Throughout the last two centuries, Norwegians have taken great pride in their heritage. In fact, Norway has created a patriotic identity that encompasses its values, customs and traditions. However, this has not always been the case; leading up to the 19th century, there was much discontent regarding Norway’s independence. The nation was in a state of unrest and struggling to find its way forward. Fortunately, through this difficult time, one unifying constant remained in Norwegian society: folk music. Because of the presence of folk music throughout the various phases in Norway’s history, Norwegians have been able to maintain an underlying sense of identity, as folk music exemplifies the rich culture and stories from the past.

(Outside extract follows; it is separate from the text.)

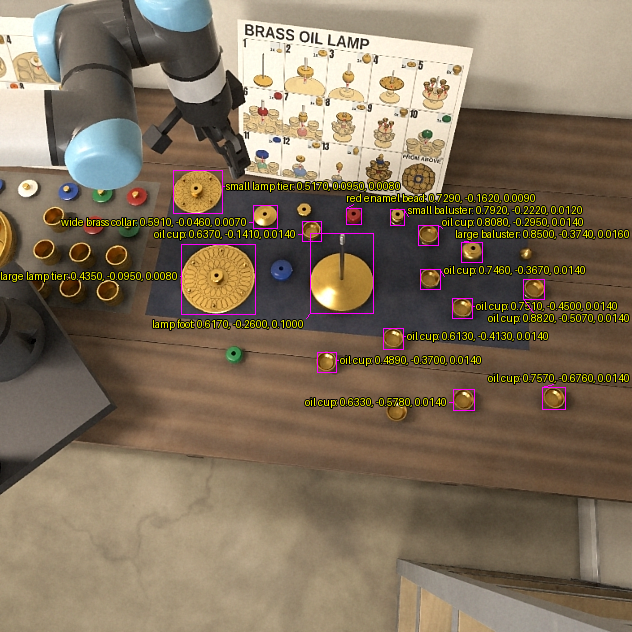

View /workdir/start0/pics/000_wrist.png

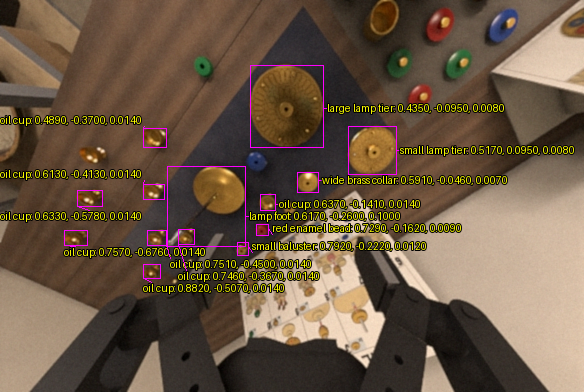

Norwegian folk music remains just as important today; in fact, it has pervaded an unexpected genre: pop music. A growing number of Norwegian songwriters and instrumentalists are using folk influences in their contemporary compositions. In 2009, Norwegian Alexander Rybak did just this and ended up winning the Eurovision song contest that year. He drew on popular folk elements from the 17th century by playing his violin like a Hardanger fiddle and performing with dancers doing a modern version of the traditional Halling dance. In addition, the genre of folk rock has helped bridge the generation gap by connecting younger audiences with folk music. A Norwegian artist by the name of Odd Nordstoga became the country’s best-selling artist in 2004 with an album that fused pop and folk music.
Because folk music has carried such rich traditions and stories throughout Norway’s history, it is critical that it remain a vibrant part of contemporary culture, especially among Norwegian youth. What better way to connect young people to their heritage than by incorporating history into an aspect of life that is already of major interest: pop music.